"EVADNE."

Mrs. Frayling's reply to this letter arrived by return of post, red hot. Evadne, glancing at the envelope, frowned to find herself addressed as "Mrs. Colquhoun." The name had not struck her on her mother's first communication, which was also the first occasion upon which she had been so addressed, and it had not occurred to her until now that she would have to be "Mrs. Colquhoun" from thenceforth, whether she liked it or not. She felt it to be unjust, distinctly; a gross infringement of the liberty of the subject, and she opened her mother's letter with rage and rebellion at her heart, and found the contents anything but soothing to such a state of mind. It ran as follows:

"YOU MOST UNNATURAL CHILD:

"We shall all be disgraced if this story gets out. So far, the world knows nothing, and there is time for you to save yourself. I warn you that your father's anger is extreme. He says he shall be obliged to put you in a lunatic asylum if you do not give in at once, and consent to live with your husband. And there is the law, too, which your husband can invoke. And think of your five sisters. Will anybody marry them after such a business with you? Their prospects will be simply ruined by your heartless selfishness. No girl in my young days would have acted so outrageously. It is not decent. It is positively immodest. I repeat that your father is the proper person to judge for you. You know nothing of the world, and even if you did, you are not old enough to think for yourself. You do not imagine yourself to be a sort of seer, I hope, better informed by intuition than your parents are by wisdom and knowledge, for that would be a certain sign of insanity. Your father thinks your opposition is mere conceit, and certainly no good can come of it. All right minded women have submitted and suffered patiently, and have had their reward. Think of the mother of St. Augustin! Her husband returned to her penitent after years of depravity. 'Every wise woman buildeth her house; but the foolish pluck it down,' and that is what you are doing. 'A continual dropping on a rainy day and a contentious woman are alike.' For Heaven's sake, my child, do not become a contentious woman. See also Prov. viii. If only you had read your Bible regularly every day, prayed humbly for a contrite heart, and obeyed your parents, as you have always been taught to do, we should never have had all this dreadful trouble with you; but you show yourself wanting in respect in every way and in all right and proper feeling, and really I don't know what to do. I don't indeed. Oh, do remember that forgiveness is still offered to you, and repent while it is called to-day. I assure you that your poor husband is even more ready than your father and myself to forgive and forget.

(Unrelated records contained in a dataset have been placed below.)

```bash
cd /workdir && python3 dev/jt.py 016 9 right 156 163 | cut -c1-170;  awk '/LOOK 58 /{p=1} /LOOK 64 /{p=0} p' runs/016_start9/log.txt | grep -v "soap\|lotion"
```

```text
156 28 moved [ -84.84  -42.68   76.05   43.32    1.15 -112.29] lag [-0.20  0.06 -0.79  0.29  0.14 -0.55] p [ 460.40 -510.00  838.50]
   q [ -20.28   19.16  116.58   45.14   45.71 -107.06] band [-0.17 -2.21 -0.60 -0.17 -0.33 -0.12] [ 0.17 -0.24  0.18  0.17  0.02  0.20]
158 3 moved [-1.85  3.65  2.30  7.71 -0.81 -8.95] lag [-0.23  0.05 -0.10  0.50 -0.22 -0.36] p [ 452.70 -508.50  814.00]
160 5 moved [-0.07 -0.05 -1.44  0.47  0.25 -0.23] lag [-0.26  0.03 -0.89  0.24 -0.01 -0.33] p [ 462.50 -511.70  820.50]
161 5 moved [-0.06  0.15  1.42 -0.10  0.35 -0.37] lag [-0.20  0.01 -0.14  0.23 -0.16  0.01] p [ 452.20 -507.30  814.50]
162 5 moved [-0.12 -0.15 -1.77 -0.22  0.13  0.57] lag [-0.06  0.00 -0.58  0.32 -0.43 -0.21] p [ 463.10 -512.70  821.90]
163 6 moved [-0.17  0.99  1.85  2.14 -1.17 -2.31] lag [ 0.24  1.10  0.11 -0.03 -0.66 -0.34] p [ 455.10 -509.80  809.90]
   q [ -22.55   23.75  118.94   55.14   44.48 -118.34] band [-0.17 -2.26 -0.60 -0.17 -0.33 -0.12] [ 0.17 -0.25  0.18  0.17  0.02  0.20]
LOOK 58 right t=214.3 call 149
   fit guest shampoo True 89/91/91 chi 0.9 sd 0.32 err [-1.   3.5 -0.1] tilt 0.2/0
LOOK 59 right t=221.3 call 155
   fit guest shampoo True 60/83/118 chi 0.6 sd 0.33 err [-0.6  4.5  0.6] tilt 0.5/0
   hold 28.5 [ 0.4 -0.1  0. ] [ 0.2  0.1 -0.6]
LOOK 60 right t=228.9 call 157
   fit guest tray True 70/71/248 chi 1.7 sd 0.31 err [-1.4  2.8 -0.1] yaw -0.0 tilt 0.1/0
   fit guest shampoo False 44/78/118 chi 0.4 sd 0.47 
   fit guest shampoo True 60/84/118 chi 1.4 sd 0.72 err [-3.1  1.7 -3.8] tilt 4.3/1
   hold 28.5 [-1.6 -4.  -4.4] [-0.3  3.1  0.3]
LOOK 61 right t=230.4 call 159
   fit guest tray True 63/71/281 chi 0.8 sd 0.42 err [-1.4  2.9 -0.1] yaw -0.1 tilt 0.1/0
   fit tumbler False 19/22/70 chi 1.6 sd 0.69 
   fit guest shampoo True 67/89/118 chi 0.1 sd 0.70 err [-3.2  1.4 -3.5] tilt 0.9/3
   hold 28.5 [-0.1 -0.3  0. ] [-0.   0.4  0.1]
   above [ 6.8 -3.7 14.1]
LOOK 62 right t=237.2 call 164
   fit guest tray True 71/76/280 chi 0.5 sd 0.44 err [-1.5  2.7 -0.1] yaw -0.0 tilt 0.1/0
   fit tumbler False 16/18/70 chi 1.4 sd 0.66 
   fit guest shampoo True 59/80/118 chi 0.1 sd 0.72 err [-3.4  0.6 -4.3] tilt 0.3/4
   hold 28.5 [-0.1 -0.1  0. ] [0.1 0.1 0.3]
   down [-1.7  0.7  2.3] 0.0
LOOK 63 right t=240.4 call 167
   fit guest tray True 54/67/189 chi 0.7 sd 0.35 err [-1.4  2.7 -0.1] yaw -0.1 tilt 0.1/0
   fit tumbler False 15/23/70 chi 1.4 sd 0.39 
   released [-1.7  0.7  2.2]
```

"I pray for you continually, Evadne, I do indeed. If you have any natural feeling at all, write and relieve my anxiety at once.

"Your affectionate mother,

"ELIZABETH FRAYLING."

Evadne read this letter in the drawing room, and stood for a little leaning against the window frame looking up at the Close, at the old trees dishevelled by the recent gale, and at the weather-beaten wall of the south transept of the cathedral, from which the beautiful spire sprang upward; but she rendered no account to herself of these marvels of nature and art.

Something in her attitude as she stood there, with one hand resting flat upon the window frame high above her head and the other hanging down beside her loosely holding her mother's letter, attracted Mrs. Orton Beg's attention, and made her wonder what thought her niece was so intent upon. Not one of the thoughts of youth, which are "long, long thoughts," apparently, for the expression of her countenance was not far away, and neither was it sad nor angry, but only intent. Presently, she turned from the window, languidly strolled to the writing table, re-read her letter, and began to write without moving a muscle of her face. As she proceeded, however, she compressed her lips and bent her brows portentously, and Mrs. Orton Beg was sure that she heard no note of the mellow chime which sounded once while she was so engaged, and seemed to her aunt to plead with her solemnly to cast her care on the great Power watching, and continue passively in the old worn grooves, as Mrs. Orton Beg herself had done.